Cardiff touristic attractions record visitor flow decrease

Touristic attractions in Cardiff experienced a decrease in the number of yearly visitors in 2010, opposite to the national trend for the same year.

Visits to tourist attractions in Wales have increased year on year. Between 2009 and 2010 visits to tourist attractions in Wales raised by nearly 1% to 11.3 million.

Looking at visits between 2008 and 2010, the number rose by 5.3%, according to a report carried out by the Welsh Assembly Social Research Division on behalf of Visit Wales.

According to the same survey, paid admission attractions have increased by 2.6% while free attractions are down 2%, over the same period of time.

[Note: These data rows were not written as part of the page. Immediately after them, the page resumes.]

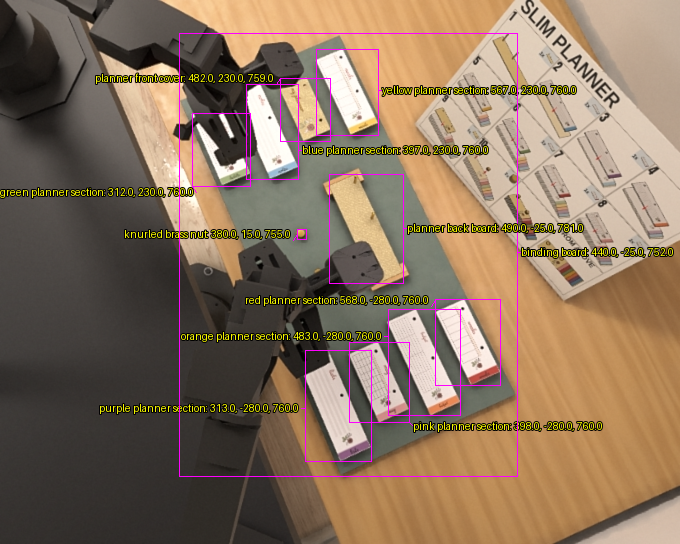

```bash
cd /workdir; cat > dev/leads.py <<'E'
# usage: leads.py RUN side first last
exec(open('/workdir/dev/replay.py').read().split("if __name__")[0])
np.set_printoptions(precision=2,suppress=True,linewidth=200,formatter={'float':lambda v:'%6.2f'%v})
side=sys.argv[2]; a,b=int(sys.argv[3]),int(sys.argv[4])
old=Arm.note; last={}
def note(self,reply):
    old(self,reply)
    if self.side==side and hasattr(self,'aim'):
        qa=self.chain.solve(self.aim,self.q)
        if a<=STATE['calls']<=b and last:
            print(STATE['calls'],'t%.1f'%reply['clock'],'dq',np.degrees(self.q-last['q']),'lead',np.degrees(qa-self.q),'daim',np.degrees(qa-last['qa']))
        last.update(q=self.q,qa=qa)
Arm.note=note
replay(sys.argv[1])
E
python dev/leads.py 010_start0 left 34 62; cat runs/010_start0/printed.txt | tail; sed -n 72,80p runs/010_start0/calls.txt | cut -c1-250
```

Looking at Cardiff, the figures show a downfall both in paid and free attraction sector.

Cardiff’s top three free touristic attractions in 2010 were the Wales Millennium Centre with 1.015.175 yearly visitors.

It was followed by St. Fagans National History Museum with 610.155 yearly visitors.

The National Museum of Wales was placed third with 358.480 yearly visitors, according to information provided by the Cardiff Council City Management Department in response to a FOI request.

According to the visualization, all three landmarks have experienced a drop in the number of visitors from 2008 to 2010.

Paid touristic spots have also recorded a loss of interest from visitors. All three top paid attractions in Cardiff have recorded a drop in the number of yearly visits.

The Cardiff Castle’s number of visits went down by 6.531 from 2008 to 215.372 in 2010, according to the visualization.

The Welsh capital’s number two paid attraction, Techniquest, had a lower yearly visit number in 2010 compared to 2008. The discovery centre had 188.518 visitors in 2008 compared to 163.995 in 2010, while Castell Coch maintained the volume of visits at around 68.500 visits for 2008 and 2010.

According to Visit Wales, a tourist attraction is the place “where it is feasible to charge admission for the sole purpose of sightseeing.

“In addition, the attraction must be a single business, under a single management and must be receiving revenue directly from the visitors.”

The media frequently reported on the rise of the “staycation”, that is the substitution of a holiday abroad for a holiday in their own country for financial reasons.

“They seem to be trying to reduce the cost, for example staying in their own country, and that seems to help the domestic market,” Elliott Frisby from Visit Britain explained for The Guardian.